Washington State is at it again. After persecuting Motel 6 for cooperating with U.S. Immigration and Customs Enforcement (ICE), it has now begun spending taxpayer money in an attempt to keep Greyhound Bus Lines from cooperating with U.S. Customs and Border Protection (CBP). The Evergreen State’s Attorney General has filed a lawsuit claiming that Greyhound violated the Washington Consumer Protection Act and the Washington Law Against Discrimination when it permitted Border Patrol agents and CBP officers to conduct passport checks and immigration inspections on vehicles that travel between the U.S. and Canada.
That is an absurd claim. The Supremacy Clause of the United States Constitution establishes that, in cases of conflict, federal law takes precedence over state law and even state constitutions. This means that states can’t enact laws prohibiting the federal government from exercising its powers. Nor can they enact legislation that makes it illegal to obey federal law.
The U.S. government has a legitimate interest in detecting illegal aliens and apprehending them before they disappear into the interior of the country. That is why immigration authorities have long conducted searches of public transportation at or near the border. These checks help combat alien smuggling, human trafficking and illicit drug dealing, while causing only a de minimis intrusion on the Fourth Amendment interests of passengers – who, in any case, possess only a minimal expectation of privacy while traveling on a public conveyance.
As FAIR has noted, in the past, neither ICE, nor CBP, need a search warrant to board and search a bus in a border zone. 8 U.S.C. § 1357(a)(3) specifically permits immigration officers, without warrant, to board and search any railway car, conveyance or vehicle, to look for illegal aliens, within a reasonable distance of any external boundary of the United States. Current law defines a reasonable distance from the border to be 100 air miles. Border zones include the regions adjacent to the northern and southern borders, as well as both coasts.

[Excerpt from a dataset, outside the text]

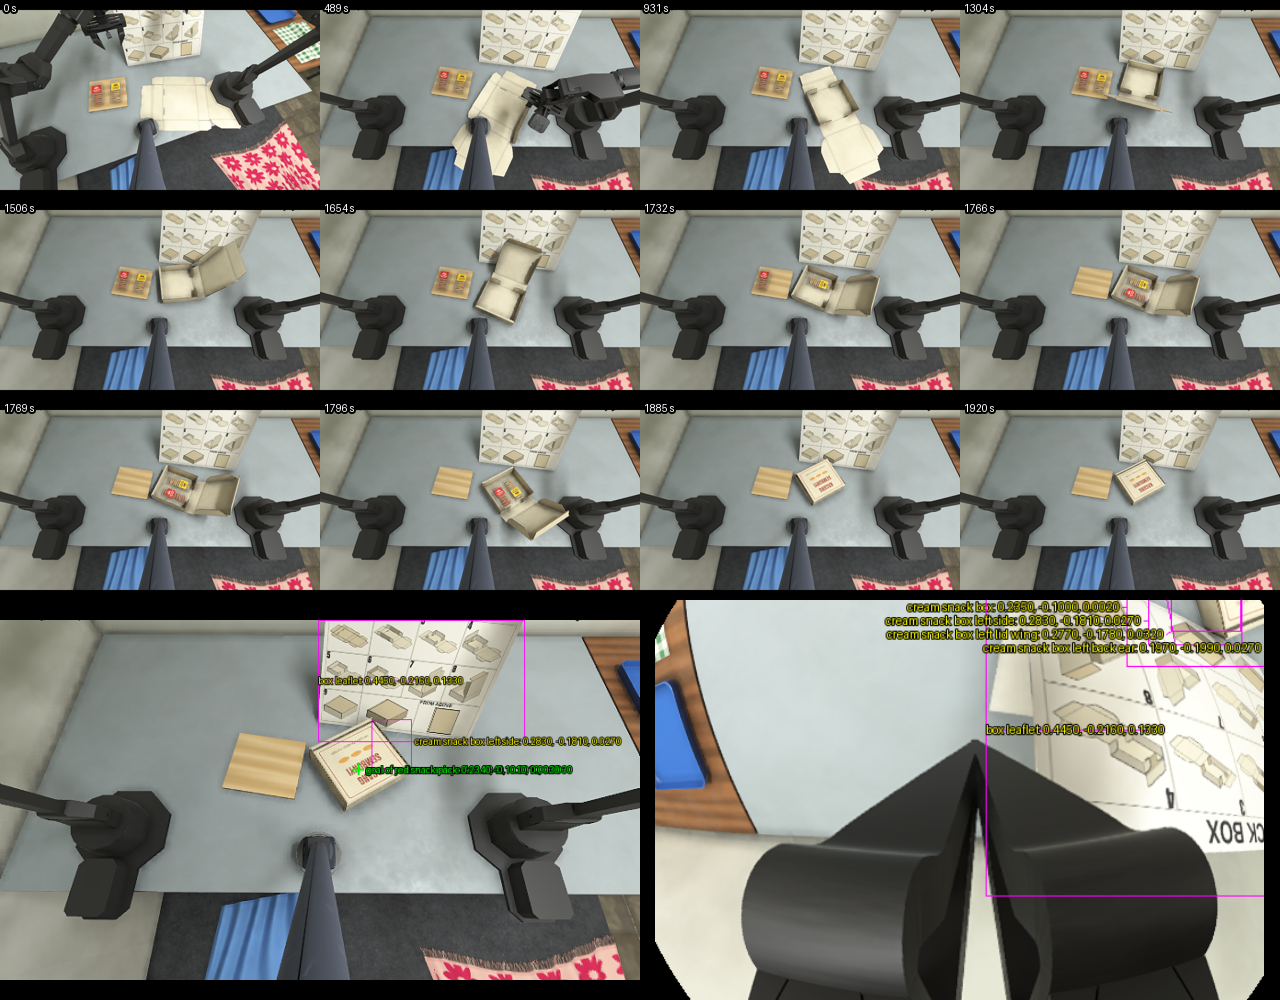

Accordingly, the Supreme Court has repeatedly found that warrantless searches at or near the border fall within the so-called “Border Search Exception” and immigration agents are free to board public conveyances in the border zone to verify travelers’ immigration status. That is a settled point of law – and has been so since 1925.
Even more illogical than Washington’s claims that its local laws trump federal statutes are the assertions made by the state’s AG Bob Ferguson about the duties allegedly owed by Greyhound to its passengers, pursuant to Washington State’s consumer protection legislation. According to Mr. Ferguson, “Greyhound must reform its practices, and warn customers of the risk they face of being interrogated by immigration agents without cause.”
In plain English, that means Washington State’s top law enforcement official believes that private corporations are under a legal obligation to warn their customers that, if they are doing something illegal, they might get caught. Although, he declined to explain why a for-profit business would be obligated to give such warnings to foreign nationals, with regard to immigration laws, but not required to issue similar warnings to U.S. citizens about other forms of law-breaking.
Washington’s lawsuit is part of a concerted campaign to bully public transport companies into supporting its open-borders agenda. The American Civil Liberties Union (ACLU) and other civil rights organizations have been leaning hard on transportation companies to push back against CBP inspections, which they characterize as a form of discriminatory profiling.
And it is working. Although both Greyhound and competitor Peter Pan were insisting that warrantless searches of conveyances by ICE and CBP do not require consent, both companies show signs of cracking under the relentless assaults launched by the ACLU and liberal states like Washington and California. Jefferson Lines, Dartmouth Coach and MTR-Western, three other major bus lines, have succumbed to ACLU pressure and have informed CBP that they will no longer consent to searches by federal immigration officers. Of course, these measures are nothing but empty virtue signaling. As has already been pointed out, neither ICE, nor CBP, need consent to conduct public conveyance searches in the border zone.
Rather than tolerating open rebellion against federal authority – at the expense of law abiding corporations and their customers – the U.S. Department of Justice should attempt to intervene and preserve the ability of ICE and CBP to protect Americans from the ever expanding threats that emanate from our borders: smuggling, trafficking, terrorism and now viral contagion. And Greyhound should politely tell AG Ferguson to butt out of its corporate affairs and “Leave the driving to us!”